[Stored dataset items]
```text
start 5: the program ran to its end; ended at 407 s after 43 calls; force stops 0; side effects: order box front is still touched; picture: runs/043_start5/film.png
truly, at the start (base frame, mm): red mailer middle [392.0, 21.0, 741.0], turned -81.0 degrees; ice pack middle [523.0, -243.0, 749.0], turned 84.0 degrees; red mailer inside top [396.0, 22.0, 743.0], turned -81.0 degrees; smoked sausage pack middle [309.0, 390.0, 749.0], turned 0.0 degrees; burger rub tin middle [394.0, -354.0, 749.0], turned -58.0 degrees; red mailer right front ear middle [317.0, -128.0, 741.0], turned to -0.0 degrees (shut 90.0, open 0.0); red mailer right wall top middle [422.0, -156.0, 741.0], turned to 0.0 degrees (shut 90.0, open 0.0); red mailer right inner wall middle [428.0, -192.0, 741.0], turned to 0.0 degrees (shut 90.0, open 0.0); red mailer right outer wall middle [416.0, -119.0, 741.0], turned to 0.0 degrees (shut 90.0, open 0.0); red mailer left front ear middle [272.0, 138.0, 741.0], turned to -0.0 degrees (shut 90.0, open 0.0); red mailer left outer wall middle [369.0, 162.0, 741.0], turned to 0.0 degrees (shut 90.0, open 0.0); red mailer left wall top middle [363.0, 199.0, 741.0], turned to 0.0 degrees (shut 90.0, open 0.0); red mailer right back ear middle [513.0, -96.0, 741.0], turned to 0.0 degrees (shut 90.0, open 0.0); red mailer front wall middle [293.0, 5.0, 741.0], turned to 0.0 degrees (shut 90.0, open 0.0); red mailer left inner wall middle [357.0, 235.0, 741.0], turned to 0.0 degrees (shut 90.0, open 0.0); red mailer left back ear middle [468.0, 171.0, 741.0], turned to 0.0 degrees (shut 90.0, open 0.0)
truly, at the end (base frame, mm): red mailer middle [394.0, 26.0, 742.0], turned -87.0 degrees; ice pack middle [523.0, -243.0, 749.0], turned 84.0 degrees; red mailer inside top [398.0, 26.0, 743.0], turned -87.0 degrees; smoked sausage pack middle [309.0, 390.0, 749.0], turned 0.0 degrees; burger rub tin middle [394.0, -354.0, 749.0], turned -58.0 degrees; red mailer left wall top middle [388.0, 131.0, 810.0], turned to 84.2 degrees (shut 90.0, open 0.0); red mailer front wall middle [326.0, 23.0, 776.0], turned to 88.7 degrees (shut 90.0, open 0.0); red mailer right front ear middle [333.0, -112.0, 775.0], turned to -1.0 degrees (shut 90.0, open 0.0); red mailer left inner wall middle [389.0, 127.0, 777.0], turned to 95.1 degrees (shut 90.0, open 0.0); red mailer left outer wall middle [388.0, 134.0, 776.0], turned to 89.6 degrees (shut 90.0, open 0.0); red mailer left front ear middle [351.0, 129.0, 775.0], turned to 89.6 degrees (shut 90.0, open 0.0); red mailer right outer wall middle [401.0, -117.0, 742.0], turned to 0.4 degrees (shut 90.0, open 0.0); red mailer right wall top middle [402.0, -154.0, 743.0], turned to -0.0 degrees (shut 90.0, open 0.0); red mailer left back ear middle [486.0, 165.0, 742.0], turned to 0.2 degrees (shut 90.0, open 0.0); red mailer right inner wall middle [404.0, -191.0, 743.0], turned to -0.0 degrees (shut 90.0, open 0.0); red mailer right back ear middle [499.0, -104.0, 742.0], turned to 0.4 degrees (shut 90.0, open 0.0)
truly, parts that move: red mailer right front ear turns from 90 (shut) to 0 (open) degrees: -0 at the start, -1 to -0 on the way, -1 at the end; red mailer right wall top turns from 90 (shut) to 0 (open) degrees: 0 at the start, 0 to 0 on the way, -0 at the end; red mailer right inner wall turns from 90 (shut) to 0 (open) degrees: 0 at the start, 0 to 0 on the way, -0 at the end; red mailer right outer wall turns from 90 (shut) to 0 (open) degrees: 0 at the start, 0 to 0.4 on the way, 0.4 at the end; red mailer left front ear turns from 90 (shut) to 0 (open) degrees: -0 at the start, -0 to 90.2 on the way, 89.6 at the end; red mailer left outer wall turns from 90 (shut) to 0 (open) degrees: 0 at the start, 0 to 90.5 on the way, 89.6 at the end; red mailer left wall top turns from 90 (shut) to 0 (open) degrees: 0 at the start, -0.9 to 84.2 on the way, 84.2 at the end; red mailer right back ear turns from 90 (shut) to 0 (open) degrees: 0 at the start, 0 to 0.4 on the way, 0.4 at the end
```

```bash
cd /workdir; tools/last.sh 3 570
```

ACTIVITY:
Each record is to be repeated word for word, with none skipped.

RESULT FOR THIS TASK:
```text
start 5: the program ran to its end; ended at 407 s after 43 calls; force stops 0; side effects: order box front is still touched; picture: runs/043_start5/film.png
truly, at the start (base frame, mm): red mailer middle [392.0, 21.0, 741.0], turned -81.0 degrees; ice pack middle [523.0, -243.0, 749.0], turned 84.0 degrees; red mailer inside top [396.0, 22.0, 743.0], turned -81.0 degrees; smoked sausage pack middle [309.0, 390.0, 749.0], turned 0.0 degrees; burger rub tin middle [394.0, -354.0, 749.0], turned -58.0 degrees; red mailer right front ear middle [317.0, -128.0, 741.0], turned to -0.0 degrees (shut 90.0, open 0.0); red mailer right wall top middle [422.0, -156.0, 741.0], turned to 0.0 degrees (shut 90.0, open 0.0); red mailer right inner wall middle [428.0, -192.0, 741.0], turned to 0.0 degrees (shut 90.0, open 0.0); red mailer right outer wall middle [416.0, -119.0, 741.0], turned to 0.0 degrees (shut 90.0, open 0.0); red mailer left front ear middle [272.0, 138.0, 741.0], turned to -0.0 degrees (shut 90.0, open 0.0); red mailer left outer wall middle [369.0, 162.0, 741.0], turned to 0.0 degrees (shut 90.0, open 0.0); red mailer left wall top middle [363.0, 199.0, 741.0], turned to 0.0 degrees (shut 90.0, open 0.0); red mailer right back ear middle [513.0, -96.0, 741.0], turned to 0.0 degrees (shut 90.0, open 0.0); red mailer front wall middle [293.0, 5.0, 741.0], turned to 0.0 degrees (shut 90.0, open 0.0); red mailer left inner wall middle [357.0, 235.0, 741.0], turned to 0.0 degrees (shut 90.0, open 0.0); red mailer left back ear middle [468.0, 171.0, 741.0], turned to 0.0 degrees (shut 90.0, open 0.0)
truly, at the end (base frame, mm): red mailer middle [394.0, 26.0, 742.0], turned -87.0 degrees; ice pack middle [523.0, -243.0, 749.0], turned 84.0 degrees; red mailer inside top [398.0, 26.0, 743.0], turned -87.0 degrees; smoked sausage pack middle [309.0, 390.0, 749.0], turned 0.0 degrees; burger rub tin middle [394.0, -354.0, 749.0], turned -58.0 degrees; red mailer left wall top middle [388.0, 131.0, 810.0], turned to 84.2 degrees (shut 90.0, open 0.0); red mailer front wall middle [326.0, 23.0, 776.0], turned to 88.7 degrees (shut 90.0, open 0.0); red mailer right front ear middle [333.0, -112.0, 775.0], turned to -1.0 degrees (shut 90.0, open 0.0); red mailer left inner wall middle [389.0, 127.0, 777.0], turned to 95.1 degrees (shut 90.0, open 0.0); red mailer left outer wall middle [388.0, 134.0, 776.0], turned to 89.6 degrees (shut 90.0, open 0.0); red mailer left front ear middle [351.0, 129.0, 775.0], turned to 89.6 degrees (shut 90.0, open 0.0); red mailer right outer wall middle [401.0, -117.0, 742.0], turned to 0.4 degrees (shut 90.0, open 0.0); red mailer right wall top middle [402.0, -154.0, 743.0], turned to -0.0 degrees (shut 90.0, open 0.0); red mailer left back ear middle [486.0, 165.0, 742.0], turned to 0.2 degrees (shut 90.0, open 0.0); red mailer right inner wall middle [404.0, -191.0, 743.0], turned to -0.0 degrees (shut 90.0, open 0.0); red mailer right back ear middle [499.0, -104.0, 742.0], turned to 0.4 degrees (shut 90.0, open 0.0)
truly, parts that move: red mailer right front ear turns from 90 (shut) to 0 (open) degrees: -0 at the start, -1 to -0 on the way, -1 at the end; red mailer right wall top turns from 90 (shut) to 0 (open) degrees: 0 at the start, 0 to 0 on the way, -0 at the end; red mailer right inner wall turns from 90 (shut) to 0 (open) degrees: 0 at the start, 0 to 0 on the way, -0 at the end; red mailer right outer wall turns from 90 (shut) to 0 (open) degrees: 0 at the start, 0 to 0.4 on the way, 0.4 at the end; red mailer left front ear turns from 90 (shut) to 0 (open) degrees: -0 at the start, -0 to 90.2 on the way, 89.6 at the end; red mailer left outer wall turns from 90 (shut) to 0 (open) degrees: 0 at the start, 0 to 90.5 on the way, 89.6 at the end; red mailer left wall top turns from 90 (shut) to 0 (open) degrees: 0 at the start, -0.9 to 84.2 on the way, 84.2 at the end; red mailer right back ear turns from 90 (shut) to 0 (open) degrees: 0 at the start, 0 to 0.4 on the way, 0.4 at the end
```

```bash
cd /workdir; tools/last.sh 3 570
```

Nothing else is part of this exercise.